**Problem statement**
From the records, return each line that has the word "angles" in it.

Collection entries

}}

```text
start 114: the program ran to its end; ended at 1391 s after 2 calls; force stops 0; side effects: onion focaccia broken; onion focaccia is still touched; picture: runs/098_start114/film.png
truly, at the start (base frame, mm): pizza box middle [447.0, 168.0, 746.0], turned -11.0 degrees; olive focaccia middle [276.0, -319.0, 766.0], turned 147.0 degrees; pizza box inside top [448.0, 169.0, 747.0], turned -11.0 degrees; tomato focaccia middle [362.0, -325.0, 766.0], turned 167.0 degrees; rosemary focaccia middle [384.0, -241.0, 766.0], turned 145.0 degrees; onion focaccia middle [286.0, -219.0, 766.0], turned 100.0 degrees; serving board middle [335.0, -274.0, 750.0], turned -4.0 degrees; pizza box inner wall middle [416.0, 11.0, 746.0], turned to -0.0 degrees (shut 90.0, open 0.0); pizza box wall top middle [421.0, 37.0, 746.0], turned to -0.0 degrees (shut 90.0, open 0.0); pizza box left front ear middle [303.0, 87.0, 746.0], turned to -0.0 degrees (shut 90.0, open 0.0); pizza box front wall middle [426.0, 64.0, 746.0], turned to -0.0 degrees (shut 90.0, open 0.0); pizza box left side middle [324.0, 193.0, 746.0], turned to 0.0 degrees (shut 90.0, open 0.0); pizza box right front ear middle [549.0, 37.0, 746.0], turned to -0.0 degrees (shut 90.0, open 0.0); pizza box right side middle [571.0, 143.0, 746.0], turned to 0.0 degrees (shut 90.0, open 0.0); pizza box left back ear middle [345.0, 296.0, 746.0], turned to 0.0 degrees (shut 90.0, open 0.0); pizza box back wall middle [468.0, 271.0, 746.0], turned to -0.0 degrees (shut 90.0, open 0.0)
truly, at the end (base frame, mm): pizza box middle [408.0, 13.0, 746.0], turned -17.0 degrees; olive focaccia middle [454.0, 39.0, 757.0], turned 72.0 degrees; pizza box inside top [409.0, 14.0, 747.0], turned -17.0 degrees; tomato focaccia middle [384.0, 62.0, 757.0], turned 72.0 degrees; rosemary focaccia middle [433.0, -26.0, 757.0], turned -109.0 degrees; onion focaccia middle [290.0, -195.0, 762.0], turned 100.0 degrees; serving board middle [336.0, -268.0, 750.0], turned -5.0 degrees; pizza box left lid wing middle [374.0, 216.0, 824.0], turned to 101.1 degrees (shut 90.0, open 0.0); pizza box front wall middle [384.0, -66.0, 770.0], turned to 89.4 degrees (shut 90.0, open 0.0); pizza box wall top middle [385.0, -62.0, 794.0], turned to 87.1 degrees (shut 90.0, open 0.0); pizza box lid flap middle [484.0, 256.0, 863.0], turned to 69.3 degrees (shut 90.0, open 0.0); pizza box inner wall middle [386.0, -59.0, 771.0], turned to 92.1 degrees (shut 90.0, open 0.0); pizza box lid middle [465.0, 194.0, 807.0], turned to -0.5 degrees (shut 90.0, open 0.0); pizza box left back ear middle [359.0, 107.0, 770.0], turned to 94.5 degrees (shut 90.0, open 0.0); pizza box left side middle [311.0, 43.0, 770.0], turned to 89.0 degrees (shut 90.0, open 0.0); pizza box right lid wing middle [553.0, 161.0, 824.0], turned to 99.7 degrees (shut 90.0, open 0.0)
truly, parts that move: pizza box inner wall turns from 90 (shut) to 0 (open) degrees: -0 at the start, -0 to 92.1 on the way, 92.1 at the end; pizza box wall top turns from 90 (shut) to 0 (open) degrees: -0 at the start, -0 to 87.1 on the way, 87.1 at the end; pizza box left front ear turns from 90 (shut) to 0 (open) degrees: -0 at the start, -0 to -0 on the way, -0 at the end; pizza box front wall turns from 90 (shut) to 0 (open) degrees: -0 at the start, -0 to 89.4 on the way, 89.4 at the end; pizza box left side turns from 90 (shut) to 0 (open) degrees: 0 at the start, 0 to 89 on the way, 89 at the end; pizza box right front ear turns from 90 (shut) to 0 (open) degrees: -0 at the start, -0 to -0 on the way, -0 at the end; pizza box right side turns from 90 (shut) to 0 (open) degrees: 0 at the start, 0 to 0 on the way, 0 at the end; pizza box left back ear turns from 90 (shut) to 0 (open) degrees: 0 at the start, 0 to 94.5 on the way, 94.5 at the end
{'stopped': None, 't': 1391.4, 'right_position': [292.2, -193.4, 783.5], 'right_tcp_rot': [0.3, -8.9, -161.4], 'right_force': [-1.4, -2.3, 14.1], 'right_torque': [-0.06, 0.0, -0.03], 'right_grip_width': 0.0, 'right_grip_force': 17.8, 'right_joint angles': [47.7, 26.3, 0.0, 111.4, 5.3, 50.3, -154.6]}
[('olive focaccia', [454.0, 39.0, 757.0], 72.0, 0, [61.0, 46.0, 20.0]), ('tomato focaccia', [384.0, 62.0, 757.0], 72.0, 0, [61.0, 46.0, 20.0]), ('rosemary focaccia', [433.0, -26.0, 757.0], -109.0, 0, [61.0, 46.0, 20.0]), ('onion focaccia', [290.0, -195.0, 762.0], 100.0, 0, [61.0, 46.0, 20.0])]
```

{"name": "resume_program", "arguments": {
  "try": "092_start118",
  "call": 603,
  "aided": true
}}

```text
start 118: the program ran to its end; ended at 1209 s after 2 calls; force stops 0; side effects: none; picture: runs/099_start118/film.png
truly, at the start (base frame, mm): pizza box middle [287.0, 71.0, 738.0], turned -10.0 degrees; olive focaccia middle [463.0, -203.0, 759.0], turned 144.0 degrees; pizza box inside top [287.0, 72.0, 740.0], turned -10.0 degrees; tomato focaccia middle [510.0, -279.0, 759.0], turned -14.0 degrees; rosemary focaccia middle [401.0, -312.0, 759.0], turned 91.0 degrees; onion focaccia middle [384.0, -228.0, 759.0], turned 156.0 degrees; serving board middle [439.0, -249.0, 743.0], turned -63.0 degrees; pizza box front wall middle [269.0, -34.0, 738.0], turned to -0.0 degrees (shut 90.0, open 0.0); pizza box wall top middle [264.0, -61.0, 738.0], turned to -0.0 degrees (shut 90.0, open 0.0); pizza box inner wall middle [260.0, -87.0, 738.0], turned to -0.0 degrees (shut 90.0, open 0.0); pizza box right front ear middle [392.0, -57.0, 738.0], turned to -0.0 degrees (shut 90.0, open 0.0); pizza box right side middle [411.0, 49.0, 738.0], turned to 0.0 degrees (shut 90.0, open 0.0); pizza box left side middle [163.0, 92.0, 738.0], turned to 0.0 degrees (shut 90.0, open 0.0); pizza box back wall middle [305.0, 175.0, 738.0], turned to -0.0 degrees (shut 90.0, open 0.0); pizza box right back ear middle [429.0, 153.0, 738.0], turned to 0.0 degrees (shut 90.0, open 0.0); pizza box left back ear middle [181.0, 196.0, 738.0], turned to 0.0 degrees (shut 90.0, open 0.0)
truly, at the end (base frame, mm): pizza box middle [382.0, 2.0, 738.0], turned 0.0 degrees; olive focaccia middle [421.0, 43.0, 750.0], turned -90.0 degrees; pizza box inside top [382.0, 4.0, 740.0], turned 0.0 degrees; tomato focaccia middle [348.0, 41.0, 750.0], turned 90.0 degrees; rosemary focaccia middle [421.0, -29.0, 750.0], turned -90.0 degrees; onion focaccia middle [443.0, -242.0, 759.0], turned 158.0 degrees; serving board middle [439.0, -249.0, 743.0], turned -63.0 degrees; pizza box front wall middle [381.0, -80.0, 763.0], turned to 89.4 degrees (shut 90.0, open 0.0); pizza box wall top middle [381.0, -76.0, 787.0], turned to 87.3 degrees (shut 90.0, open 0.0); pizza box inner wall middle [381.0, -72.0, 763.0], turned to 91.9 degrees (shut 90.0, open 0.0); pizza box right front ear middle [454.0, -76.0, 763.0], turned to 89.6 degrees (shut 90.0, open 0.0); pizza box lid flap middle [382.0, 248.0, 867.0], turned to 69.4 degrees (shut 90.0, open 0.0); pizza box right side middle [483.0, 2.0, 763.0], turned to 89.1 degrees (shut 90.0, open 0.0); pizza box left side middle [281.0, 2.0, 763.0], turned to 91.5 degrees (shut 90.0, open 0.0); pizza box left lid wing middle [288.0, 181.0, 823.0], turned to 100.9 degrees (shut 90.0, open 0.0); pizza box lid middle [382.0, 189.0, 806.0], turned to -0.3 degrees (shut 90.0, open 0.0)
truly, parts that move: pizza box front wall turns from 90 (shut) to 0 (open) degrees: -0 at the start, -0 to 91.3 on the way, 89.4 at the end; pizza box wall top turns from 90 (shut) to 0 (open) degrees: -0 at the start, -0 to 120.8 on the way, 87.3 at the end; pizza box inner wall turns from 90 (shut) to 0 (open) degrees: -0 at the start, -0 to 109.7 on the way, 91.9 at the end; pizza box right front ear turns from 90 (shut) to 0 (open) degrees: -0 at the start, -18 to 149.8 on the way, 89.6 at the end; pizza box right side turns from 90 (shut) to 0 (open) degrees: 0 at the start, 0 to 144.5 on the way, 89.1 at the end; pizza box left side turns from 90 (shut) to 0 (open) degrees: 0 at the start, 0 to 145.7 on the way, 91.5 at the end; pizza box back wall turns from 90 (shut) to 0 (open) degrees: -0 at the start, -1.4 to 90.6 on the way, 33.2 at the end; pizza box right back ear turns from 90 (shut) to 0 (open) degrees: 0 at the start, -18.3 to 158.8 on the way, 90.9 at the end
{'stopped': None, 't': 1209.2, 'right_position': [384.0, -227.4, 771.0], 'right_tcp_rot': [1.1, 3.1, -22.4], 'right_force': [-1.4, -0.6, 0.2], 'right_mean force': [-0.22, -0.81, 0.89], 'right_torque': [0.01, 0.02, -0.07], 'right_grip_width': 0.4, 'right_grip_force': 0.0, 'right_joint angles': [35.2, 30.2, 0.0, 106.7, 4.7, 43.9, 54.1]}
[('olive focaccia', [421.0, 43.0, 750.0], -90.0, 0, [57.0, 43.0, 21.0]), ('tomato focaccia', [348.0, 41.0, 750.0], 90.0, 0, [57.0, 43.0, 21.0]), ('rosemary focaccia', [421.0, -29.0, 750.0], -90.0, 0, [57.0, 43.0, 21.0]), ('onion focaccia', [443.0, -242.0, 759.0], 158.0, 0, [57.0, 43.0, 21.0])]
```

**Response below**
{'stopped': None, 't': 1391.4, 'right_position': [292.2, -193.4, 783.5], 'right_tcp_rot': [0.3, -8.9, -161.4], 'right_force': [-1.4, -2.3, 14.1], 'right_torque': [-0.06, 0.0, -0.03], 'right_grip_width': 0.0, 'right_grip_force': 17.8, 'right_joint angles': [47.7, 26.3, 0.0, 111.4, 5.3, 50.3, -154.6]}
{'stopped': None, 't': 1209.2, 'right_position': [384.0, -227.4, 771.0], 'right_tcp_rot': [1.1, 3.1, -22.4], 'right_force': [-1.4, -0.6, 0.2], 'right_mean force': [-0.22, -0.81, 0.89], 'right_torque': [0.01, 0.02, -0.07], 'right_grip_width': 0.4, 'right_grip_force': 0.0, 'right_joint angles': [35.2, 30.2, 0.0, 106.7, 4.7, 43.9, 54.1]}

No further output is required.